The Supreme Court of Canada, in its decision to strike down Canada’s abortion law, did not actually recognize a constitutional right to abortion. Instead, the Court left it to Parliament to develop a new abortion law that would balance the rights of women with the state’s interest in the protection of the fetus, without offending the Charter.

It is incorrect though to interpret the Canada Health Act (CHA) as requiring provincial governments to pay for all abortions. Provinces are required to pay for “medically necessary” services through their provincial health care insurance plans, but the CHA does not specify what those services are and leaves it up to the provinces to decide. If a province does not designate a procedure as being medically necessary, then that province is under no obligation to fund it through its health care insurance plan.

Long-time Liberal Member of the Legislative Assembly, Denis Landry, applauded the new generation of party members, including then Premier Brian Gallant, for modernizing their view on the issue of abortion rights when in 2014, the Liberals switched gears in support of greater access to abortion in hospitals. Landry famously said, “I have a hard time to manage my own body. Why should I be trying to manage somebody else’s body?”

Dr. Adrian Edgar has provided abortions at the private, Fredericton-based Clinic 554, and condemns the provincial Progressive Conservative government’s inflexibility in keeping Regulation 84-20 in place since winning by an overwhelming majority in 2020.

There are three approved hospitals in New Brunswick that offer publicly funded surgical abortions which, according to the CCLA, denies 90% of New Brunswickers adequate access to abortion services in their community. One facility is in a small Northern city, Bathurst, that only serves patients from that area, and the other two are in Moncton, a city of 70,000 people. With hospitals limiting when abortions will be provided, the wait times, quotas and travel requirements cause grave access issues. This is a particularly poignant concern for marginalized women dealing with poverty or domestic violence.

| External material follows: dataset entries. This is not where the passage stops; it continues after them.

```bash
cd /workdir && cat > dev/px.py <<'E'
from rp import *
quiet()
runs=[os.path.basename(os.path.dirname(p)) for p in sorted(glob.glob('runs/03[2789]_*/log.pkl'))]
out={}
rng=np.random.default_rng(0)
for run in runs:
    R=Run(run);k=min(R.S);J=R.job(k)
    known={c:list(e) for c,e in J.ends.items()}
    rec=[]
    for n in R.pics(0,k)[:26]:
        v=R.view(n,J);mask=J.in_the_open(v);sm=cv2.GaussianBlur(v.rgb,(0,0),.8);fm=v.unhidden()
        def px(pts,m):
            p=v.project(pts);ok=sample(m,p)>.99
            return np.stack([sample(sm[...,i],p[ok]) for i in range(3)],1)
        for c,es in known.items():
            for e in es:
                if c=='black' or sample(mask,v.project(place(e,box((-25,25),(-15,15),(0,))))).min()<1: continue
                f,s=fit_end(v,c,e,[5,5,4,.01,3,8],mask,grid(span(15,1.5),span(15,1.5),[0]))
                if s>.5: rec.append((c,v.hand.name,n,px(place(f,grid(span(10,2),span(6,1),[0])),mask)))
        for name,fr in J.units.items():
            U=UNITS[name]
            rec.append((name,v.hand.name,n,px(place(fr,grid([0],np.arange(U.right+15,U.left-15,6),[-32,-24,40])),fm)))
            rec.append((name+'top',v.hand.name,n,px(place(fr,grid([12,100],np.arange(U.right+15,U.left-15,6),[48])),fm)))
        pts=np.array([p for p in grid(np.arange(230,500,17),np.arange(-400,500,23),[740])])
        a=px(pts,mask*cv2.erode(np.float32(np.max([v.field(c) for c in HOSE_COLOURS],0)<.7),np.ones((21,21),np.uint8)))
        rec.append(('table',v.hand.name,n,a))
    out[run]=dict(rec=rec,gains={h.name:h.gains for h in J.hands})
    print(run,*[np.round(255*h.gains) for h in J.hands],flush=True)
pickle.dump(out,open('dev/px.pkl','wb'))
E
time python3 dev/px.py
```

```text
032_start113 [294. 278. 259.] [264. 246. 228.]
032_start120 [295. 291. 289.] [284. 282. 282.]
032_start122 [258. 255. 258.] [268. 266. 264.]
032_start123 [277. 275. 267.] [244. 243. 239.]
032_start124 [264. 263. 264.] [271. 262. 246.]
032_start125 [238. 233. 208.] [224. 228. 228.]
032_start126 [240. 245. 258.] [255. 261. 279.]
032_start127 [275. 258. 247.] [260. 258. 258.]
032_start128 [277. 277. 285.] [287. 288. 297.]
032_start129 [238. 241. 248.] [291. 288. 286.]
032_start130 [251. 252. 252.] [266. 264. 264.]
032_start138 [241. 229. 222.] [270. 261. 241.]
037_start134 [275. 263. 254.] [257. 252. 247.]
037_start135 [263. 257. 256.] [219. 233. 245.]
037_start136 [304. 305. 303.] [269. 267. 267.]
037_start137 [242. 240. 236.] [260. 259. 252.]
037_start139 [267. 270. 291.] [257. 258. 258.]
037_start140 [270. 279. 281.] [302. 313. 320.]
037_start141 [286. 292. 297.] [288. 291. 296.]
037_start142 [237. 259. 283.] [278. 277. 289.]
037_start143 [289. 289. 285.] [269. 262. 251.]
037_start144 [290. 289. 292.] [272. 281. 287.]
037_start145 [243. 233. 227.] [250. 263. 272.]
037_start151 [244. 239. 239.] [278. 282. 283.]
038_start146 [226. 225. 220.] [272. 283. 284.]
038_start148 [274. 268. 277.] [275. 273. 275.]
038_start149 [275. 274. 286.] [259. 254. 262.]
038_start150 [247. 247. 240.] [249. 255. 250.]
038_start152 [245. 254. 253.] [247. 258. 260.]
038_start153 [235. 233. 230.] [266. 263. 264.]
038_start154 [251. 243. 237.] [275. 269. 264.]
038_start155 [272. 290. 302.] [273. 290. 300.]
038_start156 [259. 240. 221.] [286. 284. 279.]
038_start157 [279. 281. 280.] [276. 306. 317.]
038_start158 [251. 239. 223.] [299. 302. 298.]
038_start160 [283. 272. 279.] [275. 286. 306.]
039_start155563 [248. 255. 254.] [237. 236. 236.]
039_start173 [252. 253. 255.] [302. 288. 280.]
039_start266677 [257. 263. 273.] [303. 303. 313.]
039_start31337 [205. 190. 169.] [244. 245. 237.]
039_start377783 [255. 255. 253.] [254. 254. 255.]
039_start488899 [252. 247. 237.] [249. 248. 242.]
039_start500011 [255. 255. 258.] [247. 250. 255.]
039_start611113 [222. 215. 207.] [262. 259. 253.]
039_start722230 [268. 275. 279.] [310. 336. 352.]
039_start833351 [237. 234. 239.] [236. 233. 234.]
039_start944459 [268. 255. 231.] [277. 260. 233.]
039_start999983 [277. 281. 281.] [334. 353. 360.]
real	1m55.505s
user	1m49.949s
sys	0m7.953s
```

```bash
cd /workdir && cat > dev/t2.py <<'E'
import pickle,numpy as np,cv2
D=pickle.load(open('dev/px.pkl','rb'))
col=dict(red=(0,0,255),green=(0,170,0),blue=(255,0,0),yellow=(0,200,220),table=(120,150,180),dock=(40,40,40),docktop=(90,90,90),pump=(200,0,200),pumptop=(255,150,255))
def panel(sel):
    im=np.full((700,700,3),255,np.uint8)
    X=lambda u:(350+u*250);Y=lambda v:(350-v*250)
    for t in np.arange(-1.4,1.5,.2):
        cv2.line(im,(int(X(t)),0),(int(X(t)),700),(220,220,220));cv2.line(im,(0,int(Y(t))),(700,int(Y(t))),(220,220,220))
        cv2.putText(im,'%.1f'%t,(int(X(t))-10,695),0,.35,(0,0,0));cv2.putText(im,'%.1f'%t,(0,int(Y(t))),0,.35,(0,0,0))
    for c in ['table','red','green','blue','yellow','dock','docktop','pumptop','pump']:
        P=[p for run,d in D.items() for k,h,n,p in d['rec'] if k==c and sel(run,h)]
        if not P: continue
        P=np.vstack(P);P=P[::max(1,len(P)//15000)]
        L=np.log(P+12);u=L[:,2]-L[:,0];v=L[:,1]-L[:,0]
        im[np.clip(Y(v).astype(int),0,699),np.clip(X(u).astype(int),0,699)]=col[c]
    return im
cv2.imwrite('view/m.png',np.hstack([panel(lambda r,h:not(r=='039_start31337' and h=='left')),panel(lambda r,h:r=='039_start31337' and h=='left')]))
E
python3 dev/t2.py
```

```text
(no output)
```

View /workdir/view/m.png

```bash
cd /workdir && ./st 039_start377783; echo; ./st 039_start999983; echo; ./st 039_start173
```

Their rights to liberty, security, privacy and equality are not seen be effectively protected.

In 1967 the New Brunswick Human Rights Commission (NBHRC) was created to administer the Human Rights Act (NBHRA) which ensures that every New Brunswicker alleging discrimination has a means to lodge a complaint and have it resolved, resulting in protection from discrimination based on any of the sixteen prohibited grounds.

The NBHRA states that, “Every person is free and equal in dignity and rights without regard to race, colour, religion, national origin, ancestry, place of origin, age, physical disability, mental disability, marital status, family status, sexual orientation, sex, gender identity or expression, social condition or political belief or activity.”

Canada has painstakingly overcome an imperfect past to become a champion of human rights on the world stage. Human rights are protected by Canada’s Constitution and by federal, provincial and territorial legislation. The Canadian Bill of Rights of 1960 outlined fundamental freedoms and equality rights, the first example of human rights law at the federal level and today, awareness of human rights is greater than ever.

Now, the CCLA is adamant about defending New Brunswick women’s, girls’ and trans peoples’ access to abortion, referring to it as a basic form of health care.